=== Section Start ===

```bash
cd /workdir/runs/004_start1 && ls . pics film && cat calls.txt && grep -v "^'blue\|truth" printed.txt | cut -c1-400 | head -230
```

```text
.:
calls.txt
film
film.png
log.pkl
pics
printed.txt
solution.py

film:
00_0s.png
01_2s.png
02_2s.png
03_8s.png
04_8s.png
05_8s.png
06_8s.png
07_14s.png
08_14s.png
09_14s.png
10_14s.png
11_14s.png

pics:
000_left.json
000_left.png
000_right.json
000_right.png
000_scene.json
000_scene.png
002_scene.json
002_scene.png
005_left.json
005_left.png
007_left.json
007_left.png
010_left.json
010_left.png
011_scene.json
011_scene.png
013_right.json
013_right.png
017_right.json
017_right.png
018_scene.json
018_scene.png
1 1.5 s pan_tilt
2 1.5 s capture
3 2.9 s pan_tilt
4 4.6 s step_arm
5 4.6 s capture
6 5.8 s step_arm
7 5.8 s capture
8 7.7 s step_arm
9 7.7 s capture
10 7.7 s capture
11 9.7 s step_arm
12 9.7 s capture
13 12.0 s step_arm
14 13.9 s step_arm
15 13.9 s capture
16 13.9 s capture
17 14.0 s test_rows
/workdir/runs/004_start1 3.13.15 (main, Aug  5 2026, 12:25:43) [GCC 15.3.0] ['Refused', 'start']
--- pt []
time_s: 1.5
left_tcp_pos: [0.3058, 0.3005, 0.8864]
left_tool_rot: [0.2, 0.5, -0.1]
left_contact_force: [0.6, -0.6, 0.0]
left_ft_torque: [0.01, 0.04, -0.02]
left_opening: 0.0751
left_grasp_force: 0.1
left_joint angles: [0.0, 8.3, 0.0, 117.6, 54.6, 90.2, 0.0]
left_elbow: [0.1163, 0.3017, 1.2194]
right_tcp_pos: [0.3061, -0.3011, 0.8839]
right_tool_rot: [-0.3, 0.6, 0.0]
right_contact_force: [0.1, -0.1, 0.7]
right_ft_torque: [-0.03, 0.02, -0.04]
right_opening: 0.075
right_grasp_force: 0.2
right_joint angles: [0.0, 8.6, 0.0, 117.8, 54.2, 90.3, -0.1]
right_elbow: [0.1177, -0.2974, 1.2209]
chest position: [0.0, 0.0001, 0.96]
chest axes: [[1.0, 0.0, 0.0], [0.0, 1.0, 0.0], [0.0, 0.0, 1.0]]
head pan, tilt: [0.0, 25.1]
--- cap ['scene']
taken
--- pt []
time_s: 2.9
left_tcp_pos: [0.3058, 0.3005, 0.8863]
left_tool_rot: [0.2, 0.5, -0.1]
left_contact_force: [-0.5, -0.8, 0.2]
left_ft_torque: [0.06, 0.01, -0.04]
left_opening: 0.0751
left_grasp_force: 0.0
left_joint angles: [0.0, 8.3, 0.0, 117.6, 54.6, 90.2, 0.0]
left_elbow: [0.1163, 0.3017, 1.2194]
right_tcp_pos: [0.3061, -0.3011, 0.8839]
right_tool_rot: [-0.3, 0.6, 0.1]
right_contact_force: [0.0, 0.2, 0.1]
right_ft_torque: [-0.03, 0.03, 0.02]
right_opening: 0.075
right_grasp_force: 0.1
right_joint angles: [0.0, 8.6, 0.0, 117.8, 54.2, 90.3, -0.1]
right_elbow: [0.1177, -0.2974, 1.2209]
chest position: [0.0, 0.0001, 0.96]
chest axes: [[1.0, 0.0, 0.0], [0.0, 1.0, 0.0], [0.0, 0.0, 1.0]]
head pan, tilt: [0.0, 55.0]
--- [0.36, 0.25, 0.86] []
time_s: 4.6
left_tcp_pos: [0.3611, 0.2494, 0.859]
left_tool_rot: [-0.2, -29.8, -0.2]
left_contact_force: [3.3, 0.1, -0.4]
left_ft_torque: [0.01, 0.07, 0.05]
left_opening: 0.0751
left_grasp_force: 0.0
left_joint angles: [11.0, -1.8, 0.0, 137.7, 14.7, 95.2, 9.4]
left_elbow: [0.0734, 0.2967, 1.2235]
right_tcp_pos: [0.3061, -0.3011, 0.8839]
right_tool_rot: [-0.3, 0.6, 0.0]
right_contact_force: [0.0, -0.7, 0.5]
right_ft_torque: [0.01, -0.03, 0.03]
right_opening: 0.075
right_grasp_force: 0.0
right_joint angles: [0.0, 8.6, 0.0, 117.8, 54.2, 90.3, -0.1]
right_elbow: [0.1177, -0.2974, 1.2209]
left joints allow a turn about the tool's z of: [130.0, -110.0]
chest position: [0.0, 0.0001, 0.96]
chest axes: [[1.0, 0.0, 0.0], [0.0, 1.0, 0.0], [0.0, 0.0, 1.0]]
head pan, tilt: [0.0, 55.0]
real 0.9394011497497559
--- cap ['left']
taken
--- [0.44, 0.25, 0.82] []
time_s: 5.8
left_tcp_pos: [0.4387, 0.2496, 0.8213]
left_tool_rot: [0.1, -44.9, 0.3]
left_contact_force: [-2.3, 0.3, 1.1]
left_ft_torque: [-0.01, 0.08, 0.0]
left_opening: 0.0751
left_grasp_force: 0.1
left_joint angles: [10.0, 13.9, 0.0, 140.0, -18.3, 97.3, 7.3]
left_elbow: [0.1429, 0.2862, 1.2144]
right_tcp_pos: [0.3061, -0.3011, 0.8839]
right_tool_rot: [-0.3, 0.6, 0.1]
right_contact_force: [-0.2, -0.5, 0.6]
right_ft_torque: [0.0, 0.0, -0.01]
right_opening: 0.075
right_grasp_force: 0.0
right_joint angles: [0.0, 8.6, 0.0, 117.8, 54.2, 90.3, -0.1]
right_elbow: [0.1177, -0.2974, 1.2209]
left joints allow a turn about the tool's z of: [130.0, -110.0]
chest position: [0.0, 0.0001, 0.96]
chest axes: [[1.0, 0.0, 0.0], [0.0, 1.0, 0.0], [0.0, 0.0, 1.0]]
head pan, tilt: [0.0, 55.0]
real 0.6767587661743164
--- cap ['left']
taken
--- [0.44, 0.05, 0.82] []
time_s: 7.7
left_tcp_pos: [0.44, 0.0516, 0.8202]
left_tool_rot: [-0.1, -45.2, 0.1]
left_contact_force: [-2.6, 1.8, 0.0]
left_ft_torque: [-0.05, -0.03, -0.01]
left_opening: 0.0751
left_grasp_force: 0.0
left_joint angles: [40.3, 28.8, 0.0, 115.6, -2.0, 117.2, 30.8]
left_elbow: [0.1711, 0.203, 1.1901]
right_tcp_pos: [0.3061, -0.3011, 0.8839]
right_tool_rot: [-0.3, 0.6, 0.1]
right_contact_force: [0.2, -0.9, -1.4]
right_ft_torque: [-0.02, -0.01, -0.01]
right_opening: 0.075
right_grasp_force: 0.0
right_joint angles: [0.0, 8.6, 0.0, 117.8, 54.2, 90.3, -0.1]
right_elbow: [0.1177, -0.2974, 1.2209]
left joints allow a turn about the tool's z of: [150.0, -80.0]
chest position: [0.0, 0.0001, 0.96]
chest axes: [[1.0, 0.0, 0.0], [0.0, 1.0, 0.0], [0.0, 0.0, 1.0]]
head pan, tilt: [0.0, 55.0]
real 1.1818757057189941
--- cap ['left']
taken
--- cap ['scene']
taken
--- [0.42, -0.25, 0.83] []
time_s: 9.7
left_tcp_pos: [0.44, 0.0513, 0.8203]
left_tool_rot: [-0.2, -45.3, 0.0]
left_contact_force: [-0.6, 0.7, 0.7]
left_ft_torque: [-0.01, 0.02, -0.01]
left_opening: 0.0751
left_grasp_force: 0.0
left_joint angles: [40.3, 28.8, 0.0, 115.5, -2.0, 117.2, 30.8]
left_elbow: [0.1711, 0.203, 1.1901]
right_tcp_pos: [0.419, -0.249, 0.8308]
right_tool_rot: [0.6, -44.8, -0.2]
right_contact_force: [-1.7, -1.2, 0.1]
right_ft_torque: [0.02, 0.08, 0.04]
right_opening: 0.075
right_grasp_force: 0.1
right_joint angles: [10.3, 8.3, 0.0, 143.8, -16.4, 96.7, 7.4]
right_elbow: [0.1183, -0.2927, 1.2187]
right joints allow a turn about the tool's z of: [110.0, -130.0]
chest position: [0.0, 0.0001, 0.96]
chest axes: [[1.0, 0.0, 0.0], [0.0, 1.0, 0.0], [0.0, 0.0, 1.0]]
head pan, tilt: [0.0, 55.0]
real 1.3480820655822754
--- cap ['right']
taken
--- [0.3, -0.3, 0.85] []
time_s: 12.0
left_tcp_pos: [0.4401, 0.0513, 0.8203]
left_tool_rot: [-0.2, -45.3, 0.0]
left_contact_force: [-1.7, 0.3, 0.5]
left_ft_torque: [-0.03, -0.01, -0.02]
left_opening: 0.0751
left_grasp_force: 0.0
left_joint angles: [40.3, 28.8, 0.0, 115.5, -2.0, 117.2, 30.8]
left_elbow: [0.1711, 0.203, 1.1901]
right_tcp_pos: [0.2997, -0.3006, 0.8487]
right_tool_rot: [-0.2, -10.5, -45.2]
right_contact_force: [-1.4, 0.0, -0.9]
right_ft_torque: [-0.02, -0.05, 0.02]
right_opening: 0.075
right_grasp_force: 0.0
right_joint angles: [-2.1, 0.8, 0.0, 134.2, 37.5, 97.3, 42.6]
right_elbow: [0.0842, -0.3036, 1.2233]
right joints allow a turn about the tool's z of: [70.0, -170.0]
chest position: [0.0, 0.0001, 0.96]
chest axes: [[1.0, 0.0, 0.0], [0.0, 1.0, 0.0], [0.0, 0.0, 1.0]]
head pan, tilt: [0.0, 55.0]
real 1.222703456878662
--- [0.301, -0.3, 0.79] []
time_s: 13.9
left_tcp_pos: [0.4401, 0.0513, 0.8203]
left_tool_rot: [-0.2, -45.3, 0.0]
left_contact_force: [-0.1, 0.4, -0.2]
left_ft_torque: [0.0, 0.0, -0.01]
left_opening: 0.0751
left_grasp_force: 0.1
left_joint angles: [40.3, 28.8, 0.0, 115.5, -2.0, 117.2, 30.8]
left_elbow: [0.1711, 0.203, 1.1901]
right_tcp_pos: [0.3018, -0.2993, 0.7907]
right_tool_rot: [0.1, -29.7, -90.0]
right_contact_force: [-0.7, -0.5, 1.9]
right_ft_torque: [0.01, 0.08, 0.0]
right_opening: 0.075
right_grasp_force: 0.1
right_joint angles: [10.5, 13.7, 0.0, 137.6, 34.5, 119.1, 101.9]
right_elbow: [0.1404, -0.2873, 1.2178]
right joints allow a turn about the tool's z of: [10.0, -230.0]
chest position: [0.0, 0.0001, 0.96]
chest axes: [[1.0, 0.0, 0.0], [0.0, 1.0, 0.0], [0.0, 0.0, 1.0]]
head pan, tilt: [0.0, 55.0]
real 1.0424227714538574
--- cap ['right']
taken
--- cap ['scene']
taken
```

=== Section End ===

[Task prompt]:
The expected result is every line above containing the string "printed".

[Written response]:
cd /workdir/runs/004_start1 && ls . pics film && cat calls.txt && grep -v "^'blue\|truth" printed.txt | cut -c1-400 | head -230
printed.txt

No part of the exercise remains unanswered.